2. We conducted our audit in accordance with the auditing standards
generally accepted in India. Those Standards require that we plan and
perform the audit to obtain reasonable assurance about whether the
financial statements are free of material misstatement. An audit
includes examining, on a test basis, evidence supporting the amounts
and disclosures in the financial statements. An audit also includes
assessing the accounting principles used and significant estimates made
by Management, as well as evaluating the overall financial statement
presentation. We believe that our audit provides a reasonable basis for
our opinion.
3. As required by the Companies (Auditors'' Report) Order, 2003, as
amended by the Companies (Auditors'' Report) (Amendment) Order, 2004
(together the Order), issued by the Central Government of India in
terms of sub-section (4A) of Section 227 of ‘The Companies Act, 1956''
of India (the ‘Act'') and on the basis of such checks of the books and
records of the Company as we considered appropriate and according to
the information and explanations given to us, we give in the Annexure a
statement on the matters specified in paragraphs 4 and 5 of the Order.

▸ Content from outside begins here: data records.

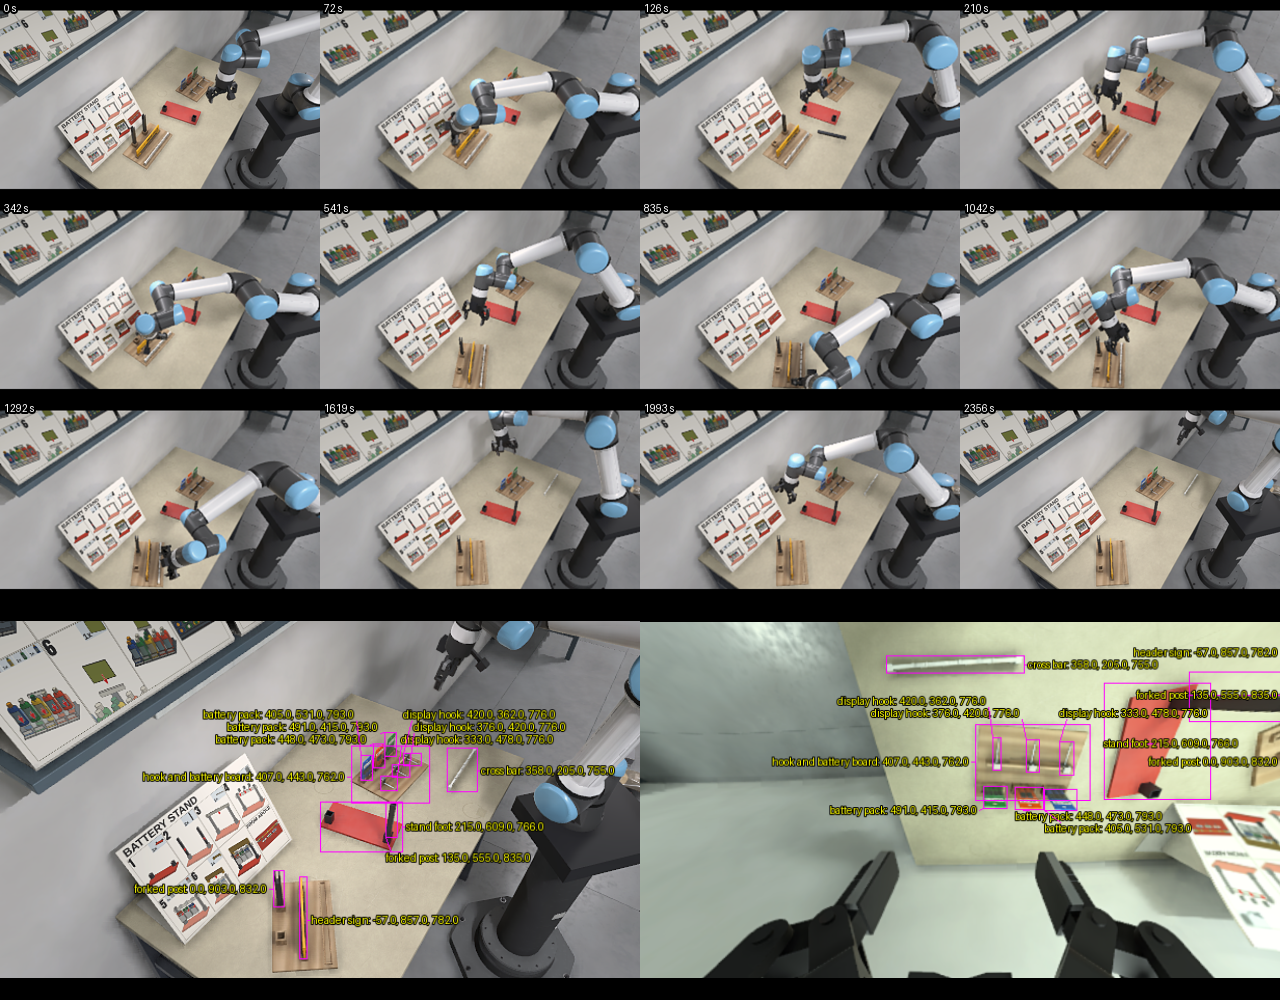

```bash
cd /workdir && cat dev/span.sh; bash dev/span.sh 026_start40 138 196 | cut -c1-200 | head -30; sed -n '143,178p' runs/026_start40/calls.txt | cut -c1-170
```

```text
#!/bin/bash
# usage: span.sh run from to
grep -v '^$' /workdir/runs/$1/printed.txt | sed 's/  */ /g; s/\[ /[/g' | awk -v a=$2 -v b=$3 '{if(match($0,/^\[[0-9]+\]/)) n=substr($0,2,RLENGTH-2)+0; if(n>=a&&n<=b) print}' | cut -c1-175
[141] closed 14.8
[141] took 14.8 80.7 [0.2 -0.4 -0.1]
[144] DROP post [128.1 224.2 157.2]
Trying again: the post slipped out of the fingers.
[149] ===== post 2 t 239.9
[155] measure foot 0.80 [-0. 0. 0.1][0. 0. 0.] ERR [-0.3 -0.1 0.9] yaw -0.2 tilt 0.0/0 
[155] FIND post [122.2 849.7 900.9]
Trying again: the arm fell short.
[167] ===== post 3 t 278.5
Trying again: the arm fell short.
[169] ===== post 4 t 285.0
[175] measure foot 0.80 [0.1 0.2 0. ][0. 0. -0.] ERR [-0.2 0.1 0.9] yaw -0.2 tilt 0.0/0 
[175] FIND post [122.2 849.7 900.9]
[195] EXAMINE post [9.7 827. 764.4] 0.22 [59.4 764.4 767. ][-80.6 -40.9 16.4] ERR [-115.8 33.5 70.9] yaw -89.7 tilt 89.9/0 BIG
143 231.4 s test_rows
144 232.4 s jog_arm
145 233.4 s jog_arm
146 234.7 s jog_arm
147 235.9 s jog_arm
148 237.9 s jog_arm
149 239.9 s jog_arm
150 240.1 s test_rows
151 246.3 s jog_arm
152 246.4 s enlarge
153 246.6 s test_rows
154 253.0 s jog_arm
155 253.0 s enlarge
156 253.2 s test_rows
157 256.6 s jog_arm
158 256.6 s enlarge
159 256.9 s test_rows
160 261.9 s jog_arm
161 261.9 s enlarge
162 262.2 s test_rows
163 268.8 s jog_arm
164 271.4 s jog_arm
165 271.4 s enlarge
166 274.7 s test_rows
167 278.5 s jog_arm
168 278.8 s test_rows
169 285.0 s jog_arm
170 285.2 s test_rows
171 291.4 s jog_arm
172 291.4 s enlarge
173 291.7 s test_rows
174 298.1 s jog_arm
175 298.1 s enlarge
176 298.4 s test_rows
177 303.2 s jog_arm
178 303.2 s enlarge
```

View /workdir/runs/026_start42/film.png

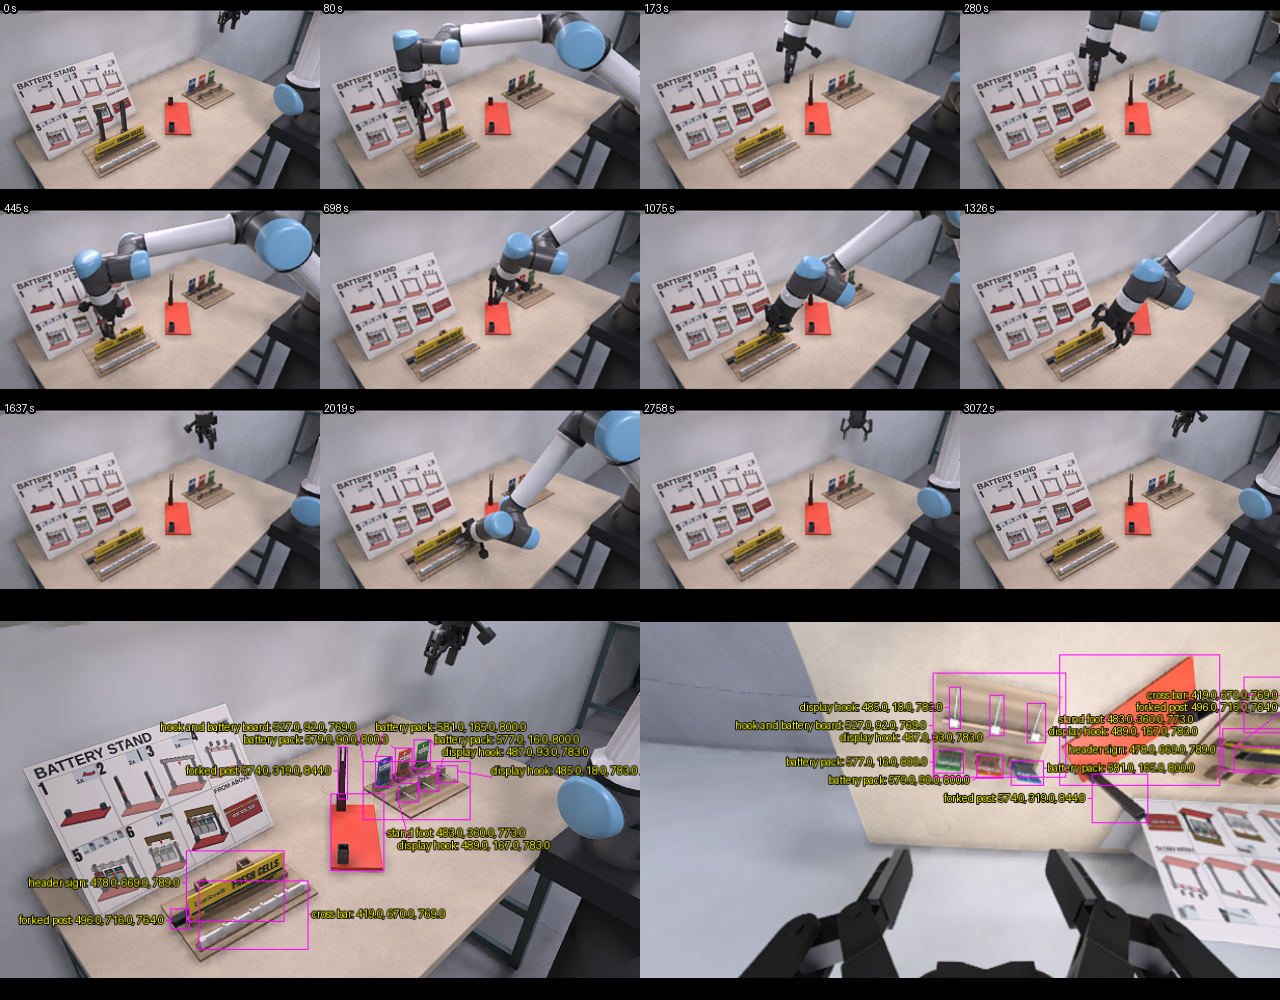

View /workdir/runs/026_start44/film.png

4. Further to our comments in the Annexure referred to in paragraph 3
above, we report that :
(a) We have obtained all the information and explanations which, to the
best of our knowledge and belief, were necessary for the purposes of
our audit;
(b) In our opinion, proper books of account as required by law have
been kept by the Company so far as appears from our examination of
those books;
(c) The Balance Sheet, the Profit and Loss Statement and the Cash Flow
Statement dealt with by this report are in agreement with the books of
account;
(d) In our opinion, the Balance Sheet, the Profit and Loss Account and
the Cash Flow Statement dealt with by this report comply with the
accounting standards referred to sub-section (3C) of Section 211 of the
Act;
(e) On the basis of written representations received from the
directors, as on 31st March, 2012 and taken on record by the Board of
Directors, none of the directors is disqualified as on 31st March, 2012
from being appointed as a director in terms of clause (g) of
sub-section (1) of Section 274 of the Act;
(f) In our opinion and to the best of our information and according to
the explanations given to us, the said financial statements together
with the notes thereon and attached thereto give, in the prescribed
manner, the information required by the Act, and give a true and fair
view in conformity with the accounting principles generally accepted in
India :
(i) in the case of the Balance Sheet, of the state of affairs of the
Company as at 31st March, 2012;
(ii) in the case of the Profit and Loss Statement, of the profit for
the year ended on that date; and (iii) in the case of the Cash Flow
Statement, of the cash flows for the year ended on that date.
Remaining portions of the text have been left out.